The software where you can turn on the virtual surround sound is ripped straight from Windows XP-era design. Although dated, the Boudica software is still functional, though only if you have the headset plugged in. In it, you’ll find a five-band EQ with four recallable profiles, reverb effects, mic settings, and surround sound settings.
Honestly, you don’t really need the app. The EQ is basically fine. However, everything else is just okay. The reverb is unusable, as expected, the mic settings are limited to input gain — something that can easily be adjusted with Discord — and surround sound is customizable, but not for any real purpose.

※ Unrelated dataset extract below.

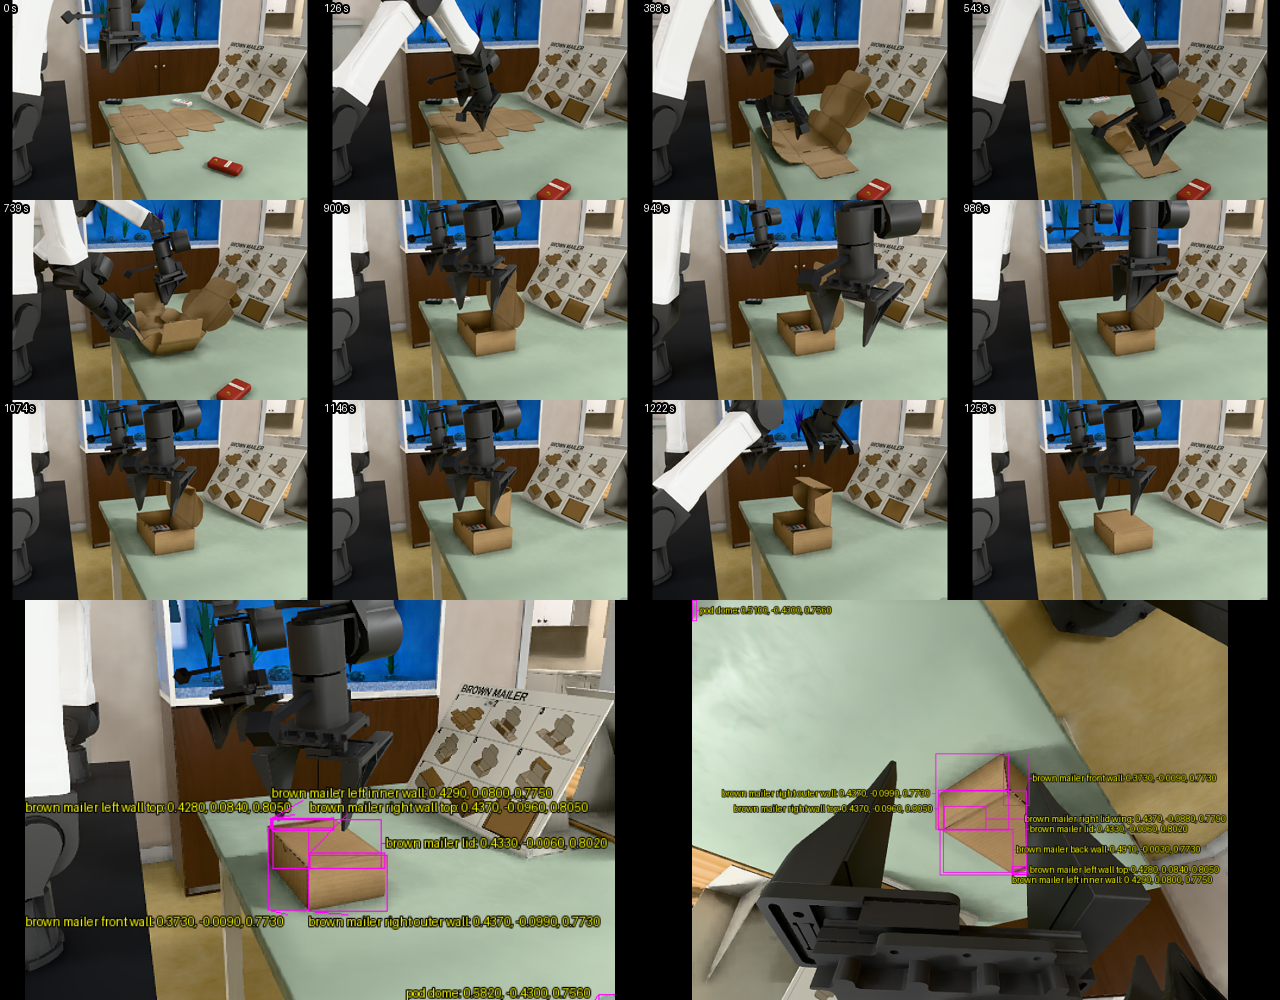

The most interesting thing you can do is automatically rotate the surround sound setup clockwise or counter-clockwise to get a sweeping effect. This could be useful if a user has hearing loss in one ear, for example, but otherwise, it’s just something to play with.
When using the headphones, I constantly turned off surround sound and 3D sound, as the effect led to strange results. The imaging in modern video games is good enough that a stereo source can indicate the direction of certain audio cues, so the virtual surround sound isn’t adding much on that front.
At around $60, the Boudica headset provides decent sound quality, but the build quality is what stands out. Although there are parts of it that feel cheap — the in-line controller and ear cup casing could be better — the rigidity is intact. More than that, though, the ear cushions are comfortable, which is seldom seen at this price.